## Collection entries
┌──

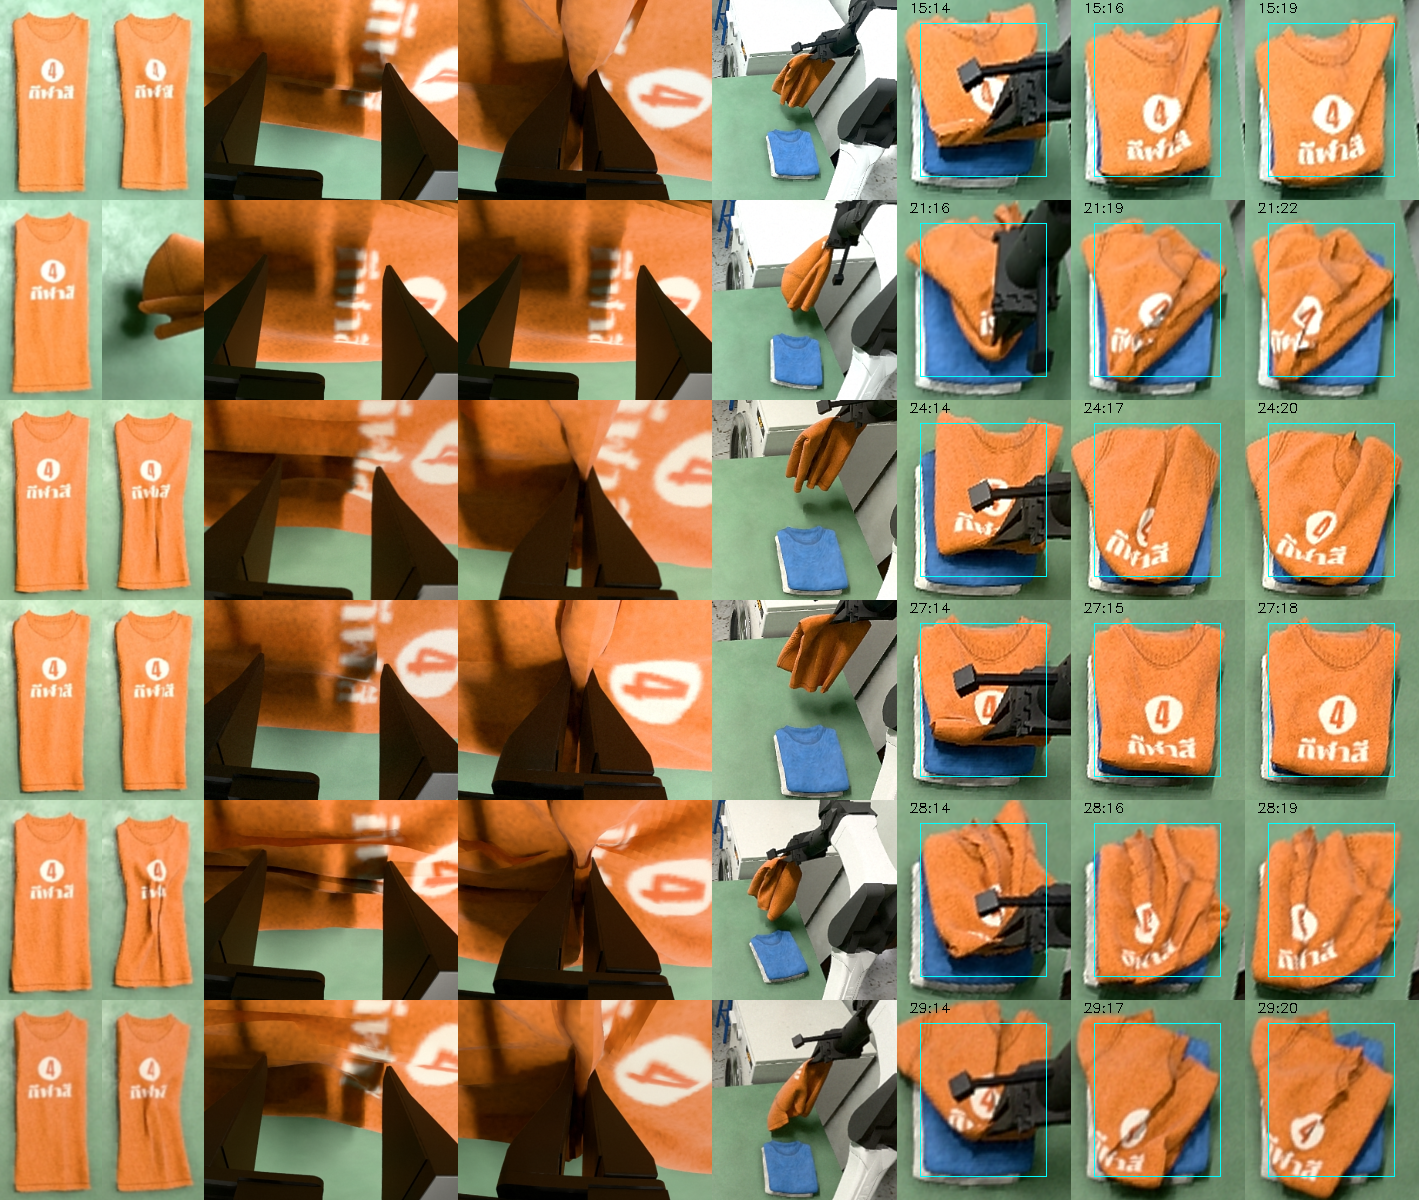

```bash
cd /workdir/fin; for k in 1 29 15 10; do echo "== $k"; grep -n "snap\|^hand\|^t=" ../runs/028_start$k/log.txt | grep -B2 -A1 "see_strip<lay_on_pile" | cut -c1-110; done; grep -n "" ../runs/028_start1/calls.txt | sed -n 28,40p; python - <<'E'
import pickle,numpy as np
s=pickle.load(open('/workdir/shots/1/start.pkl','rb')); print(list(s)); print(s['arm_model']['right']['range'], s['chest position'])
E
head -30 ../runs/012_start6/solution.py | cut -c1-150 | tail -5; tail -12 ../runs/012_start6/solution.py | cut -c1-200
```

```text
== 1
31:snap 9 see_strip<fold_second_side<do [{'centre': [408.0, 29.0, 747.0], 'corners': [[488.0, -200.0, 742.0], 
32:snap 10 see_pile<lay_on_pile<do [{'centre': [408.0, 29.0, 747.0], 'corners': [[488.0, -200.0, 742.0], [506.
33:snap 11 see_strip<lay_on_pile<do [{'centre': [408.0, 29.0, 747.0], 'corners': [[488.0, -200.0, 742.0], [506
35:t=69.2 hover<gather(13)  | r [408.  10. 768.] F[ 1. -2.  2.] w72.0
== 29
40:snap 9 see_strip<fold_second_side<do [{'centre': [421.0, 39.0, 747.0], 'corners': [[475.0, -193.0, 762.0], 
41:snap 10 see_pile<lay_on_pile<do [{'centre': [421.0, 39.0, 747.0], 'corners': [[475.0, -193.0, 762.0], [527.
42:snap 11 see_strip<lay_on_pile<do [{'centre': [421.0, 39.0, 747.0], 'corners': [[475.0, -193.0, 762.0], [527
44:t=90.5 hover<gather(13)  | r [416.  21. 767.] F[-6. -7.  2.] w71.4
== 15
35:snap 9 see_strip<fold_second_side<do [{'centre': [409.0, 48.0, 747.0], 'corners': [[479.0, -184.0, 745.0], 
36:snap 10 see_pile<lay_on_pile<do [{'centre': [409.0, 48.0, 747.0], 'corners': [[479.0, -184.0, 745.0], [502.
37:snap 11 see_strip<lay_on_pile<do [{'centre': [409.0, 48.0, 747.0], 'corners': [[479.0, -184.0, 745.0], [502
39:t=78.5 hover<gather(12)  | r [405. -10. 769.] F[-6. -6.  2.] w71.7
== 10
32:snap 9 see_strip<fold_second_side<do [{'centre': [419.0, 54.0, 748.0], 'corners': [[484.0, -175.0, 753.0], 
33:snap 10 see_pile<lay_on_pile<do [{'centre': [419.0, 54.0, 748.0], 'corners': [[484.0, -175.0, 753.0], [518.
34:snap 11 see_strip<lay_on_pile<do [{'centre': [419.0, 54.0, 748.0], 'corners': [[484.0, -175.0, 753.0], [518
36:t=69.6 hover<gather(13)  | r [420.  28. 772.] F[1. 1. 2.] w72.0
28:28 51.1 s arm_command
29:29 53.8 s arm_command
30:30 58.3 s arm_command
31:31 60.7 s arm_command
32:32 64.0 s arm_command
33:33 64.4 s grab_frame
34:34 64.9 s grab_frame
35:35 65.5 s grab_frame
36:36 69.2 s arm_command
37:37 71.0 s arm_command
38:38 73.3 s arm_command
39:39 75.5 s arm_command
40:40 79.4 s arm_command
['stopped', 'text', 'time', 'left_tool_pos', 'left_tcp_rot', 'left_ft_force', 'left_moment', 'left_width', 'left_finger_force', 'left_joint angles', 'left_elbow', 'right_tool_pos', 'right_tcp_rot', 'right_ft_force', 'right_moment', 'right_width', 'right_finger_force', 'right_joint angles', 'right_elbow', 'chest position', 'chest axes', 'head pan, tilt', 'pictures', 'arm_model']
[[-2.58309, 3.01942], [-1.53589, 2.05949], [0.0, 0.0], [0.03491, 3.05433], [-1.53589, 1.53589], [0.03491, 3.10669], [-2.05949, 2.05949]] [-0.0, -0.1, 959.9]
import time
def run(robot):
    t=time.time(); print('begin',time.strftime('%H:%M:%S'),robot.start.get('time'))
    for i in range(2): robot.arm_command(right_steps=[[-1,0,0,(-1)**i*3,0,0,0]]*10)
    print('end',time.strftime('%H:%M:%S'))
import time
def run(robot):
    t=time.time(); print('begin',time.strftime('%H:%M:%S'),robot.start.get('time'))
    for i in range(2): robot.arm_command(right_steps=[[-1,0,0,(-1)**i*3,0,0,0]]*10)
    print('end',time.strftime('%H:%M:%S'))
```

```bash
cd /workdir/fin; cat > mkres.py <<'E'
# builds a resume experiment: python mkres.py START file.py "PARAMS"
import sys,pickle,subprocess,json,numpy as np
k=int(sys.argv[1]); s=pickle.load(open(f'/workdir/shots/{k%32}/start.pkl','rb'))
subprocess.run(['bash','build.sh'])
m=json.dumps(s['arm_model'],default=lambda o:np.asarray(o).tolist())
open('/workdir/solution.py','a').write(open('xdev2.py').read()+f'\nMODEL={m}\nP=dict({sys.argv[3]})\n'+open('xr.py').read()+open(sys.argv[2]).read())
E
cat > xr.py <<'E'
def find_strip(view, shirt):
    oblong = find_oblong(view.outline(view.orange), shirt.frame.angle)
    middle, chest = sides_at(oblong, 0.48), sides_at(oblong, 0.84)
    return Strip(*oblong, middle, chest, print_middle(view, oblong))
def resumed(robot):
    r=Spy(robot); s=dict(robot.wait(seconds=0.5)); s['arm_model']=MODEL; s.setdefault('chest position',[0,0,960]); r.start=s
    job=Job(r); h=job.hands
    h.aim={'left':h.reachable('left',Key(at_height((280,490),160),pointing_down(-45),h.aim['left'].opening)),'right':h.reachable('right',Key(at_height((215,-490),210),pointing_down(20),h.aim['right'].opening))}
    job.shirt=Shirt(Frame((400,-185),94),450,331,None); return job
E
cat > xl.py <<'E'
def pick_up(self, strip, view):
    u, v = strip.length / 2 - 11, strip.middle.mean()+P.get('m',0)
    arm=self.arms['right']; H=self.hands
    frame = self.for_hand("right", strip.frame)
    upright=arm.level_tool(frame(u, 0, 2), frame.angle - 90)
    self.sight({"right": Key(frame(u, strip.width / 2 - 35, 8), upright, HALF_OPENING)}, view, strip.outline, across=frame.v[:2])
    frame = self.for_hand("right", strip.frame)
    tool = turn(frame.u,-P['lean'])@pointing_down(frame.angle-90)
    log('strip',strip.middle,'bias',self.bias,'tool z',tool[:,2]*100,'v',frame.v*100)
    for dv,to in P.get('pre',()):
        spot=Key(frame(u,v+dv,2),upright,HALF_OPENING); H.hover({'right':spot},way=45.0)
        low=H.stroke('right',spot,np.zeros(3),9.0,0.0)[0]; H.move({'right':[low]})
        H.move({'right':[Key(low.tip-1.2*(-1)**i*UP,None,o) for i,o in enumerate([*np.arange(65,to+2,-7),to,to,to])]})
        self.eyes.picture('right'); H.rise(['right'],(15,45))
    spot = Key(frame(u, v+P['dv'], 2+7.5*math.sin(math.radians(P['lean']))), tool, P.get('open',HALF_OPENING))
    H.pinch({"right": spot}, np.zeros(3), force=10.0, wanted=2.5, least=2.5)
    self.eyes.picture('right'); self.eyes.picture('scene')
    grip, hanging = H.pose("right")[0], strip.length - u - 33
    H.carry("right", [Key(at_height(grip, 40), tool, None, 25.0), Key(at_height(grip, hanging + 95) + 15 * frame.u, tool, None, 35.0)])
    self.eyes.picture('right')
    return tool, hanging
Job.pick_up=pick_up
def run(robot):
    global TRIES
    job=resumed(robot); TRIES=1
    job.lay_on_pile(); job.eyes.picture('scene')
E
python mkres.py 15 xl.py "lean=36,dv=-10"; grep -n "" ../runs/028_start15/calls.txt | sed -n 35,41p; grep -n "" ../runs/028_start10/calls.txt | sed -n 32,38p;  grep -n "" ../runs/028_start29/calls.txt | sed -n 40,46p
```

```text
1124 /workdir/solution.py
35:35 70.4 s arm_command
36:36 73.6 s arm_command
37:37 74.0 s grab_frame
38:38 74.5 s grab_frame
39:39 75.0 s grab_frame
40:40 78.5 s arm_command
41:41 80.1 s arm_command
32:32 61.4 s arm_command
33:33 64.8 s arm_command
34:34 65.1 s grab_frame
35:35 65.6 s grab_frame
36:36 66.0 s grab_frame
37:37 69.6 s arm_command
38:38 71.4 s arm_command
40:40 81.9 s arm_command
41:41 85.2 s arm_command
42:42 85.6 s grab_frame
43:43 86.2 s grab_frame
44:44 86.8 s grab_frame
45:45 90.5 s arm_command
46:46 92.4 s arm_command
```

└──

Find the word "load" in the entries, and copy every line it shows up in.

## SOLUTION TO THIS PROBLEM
s=pickle.load(open('/workdir/shots/1/start.pkl','rb')); print(list(s)); print(s['arm_model']['right']['range'], s['chest position'])
k=int(sys.argv[1]); s=pickle.load(open(f'/workdir/shots/{k%32}/start.pkl','rb'))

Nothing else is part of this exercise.